In November, 1965, the Defense Intelligence Agency told Mr. McNamara that while the “cumulative strains” resulting from the bombing had “reduced industrial performance” in North Vietnam, “the primarily rural nature of the area permits continued functioning of the subsistence economy.”
And, the agency’s estimate continued, “The air strikes do not appear to have altered Hanoi’s determination to continue supporting the w
ar in South Vietnam.”
In the analyst’s view, “The idea that destroying, or threatening to destroy, North Vietnam’s industry would pressure Hanoi into calling it quits, seems, in retrospect, a colossal mis-judgment.” The analyst continues:
“NVN was an extremely poor target for air attack. The theory of either strategic or interdiction bombing assumed highly developed industrial nations producing large quantities of military goods to sustain mass armies engaged in intensive warfare. NVN, as U.S. intelligence agencies knew, was an agricultural country with a rudimentary transportation system and little industry of any kind.
“What intelligence agencies liked to call the ‘modern industrial sector’ of the economy was tiny even by Asian standards, producing only about 12 per cent of the G.N.P. of $1.6-billion in 1965. There were only a handful of ‘major industrial facilities.’ When NVN was first targeted, the J.C.S. found only eight industrial installations worth listing.”
“NVN’s limited industry made little contribution to its military capabilities,” the account continues. “The great bulk of its military equipment, and all of the heavier and more sophisticated items, had to be imported. This was no particular problem, since both the U.S.S.R. and China were apparently more than glad to help.
“The NVN transportation system was austere and superfically looked very vulnerable to air attack, but it was inherently flexible and its capacity greatly exceeded the demands placed upon it.

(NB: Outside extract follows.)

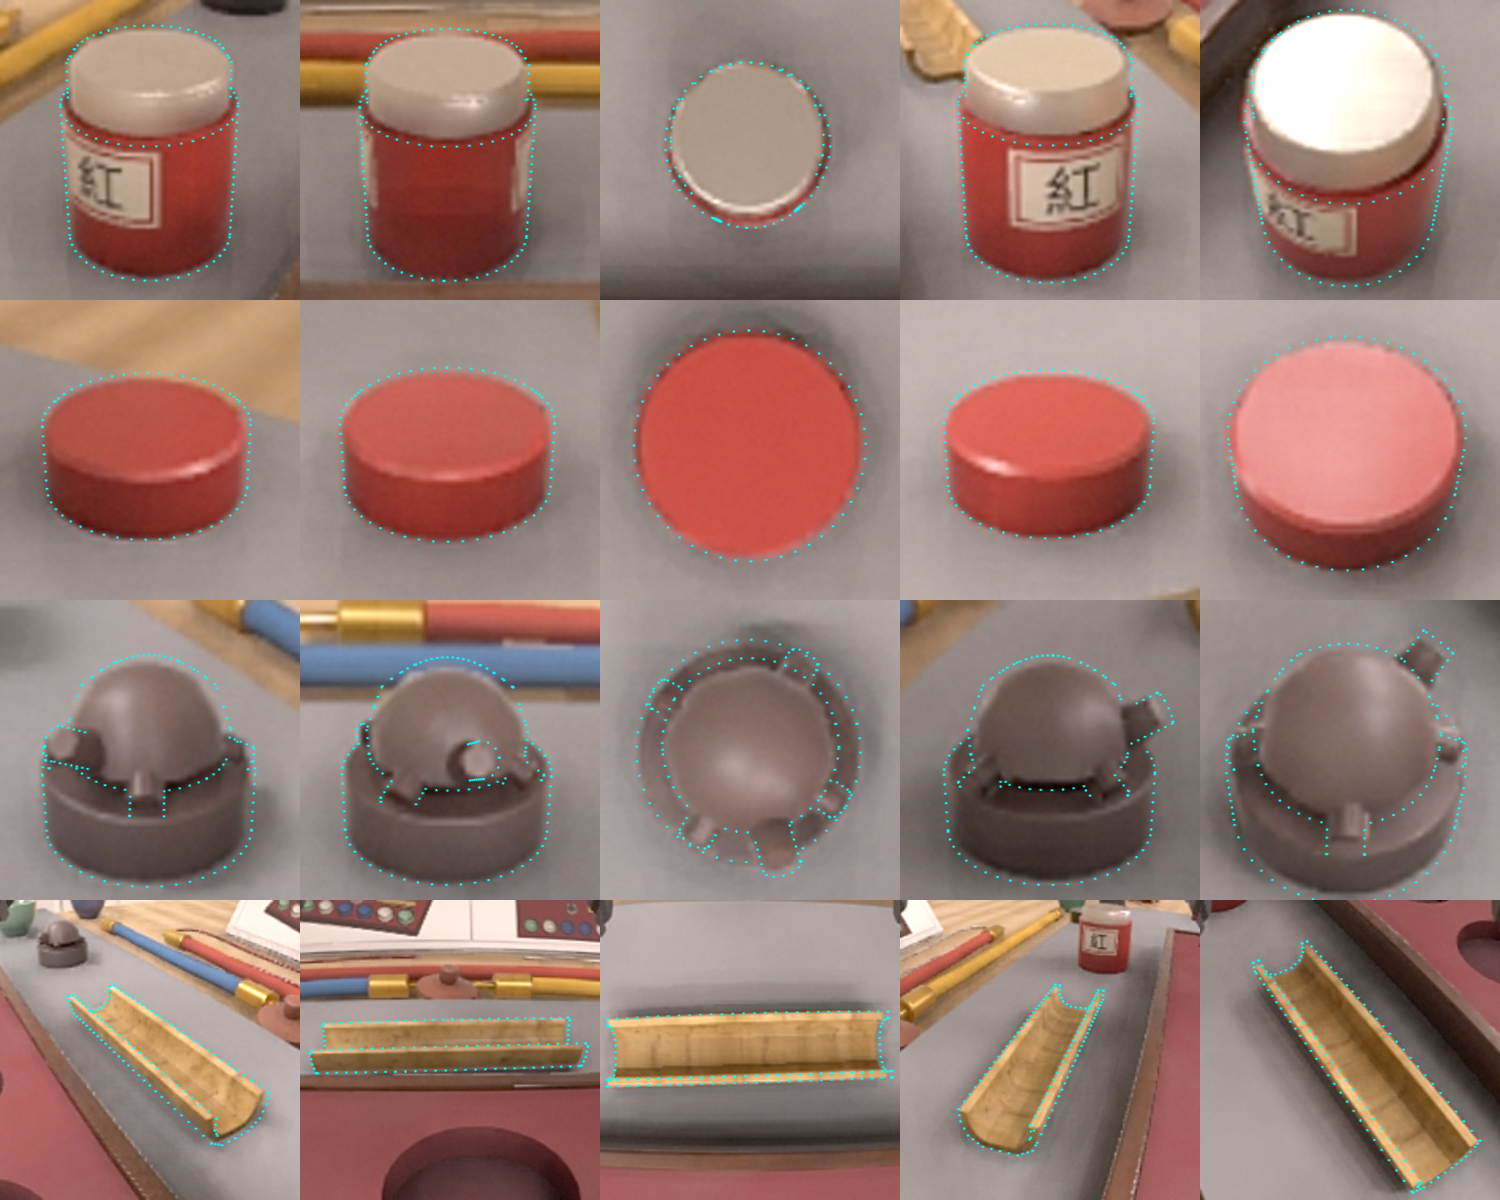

“Supporting the war in the south was hardly a great strain on NVN’s economy. The NVA/ VC forces there did not constitute a large army. They did not fight as conventional division or field armies, with tanks and airplanes and field artillery; they did not need to be supplied by huge convoys of trucks, trains or ships. They fought and moved on foot, supplying themselves locally, in the main, and simply avoiding combat when supplies were low.”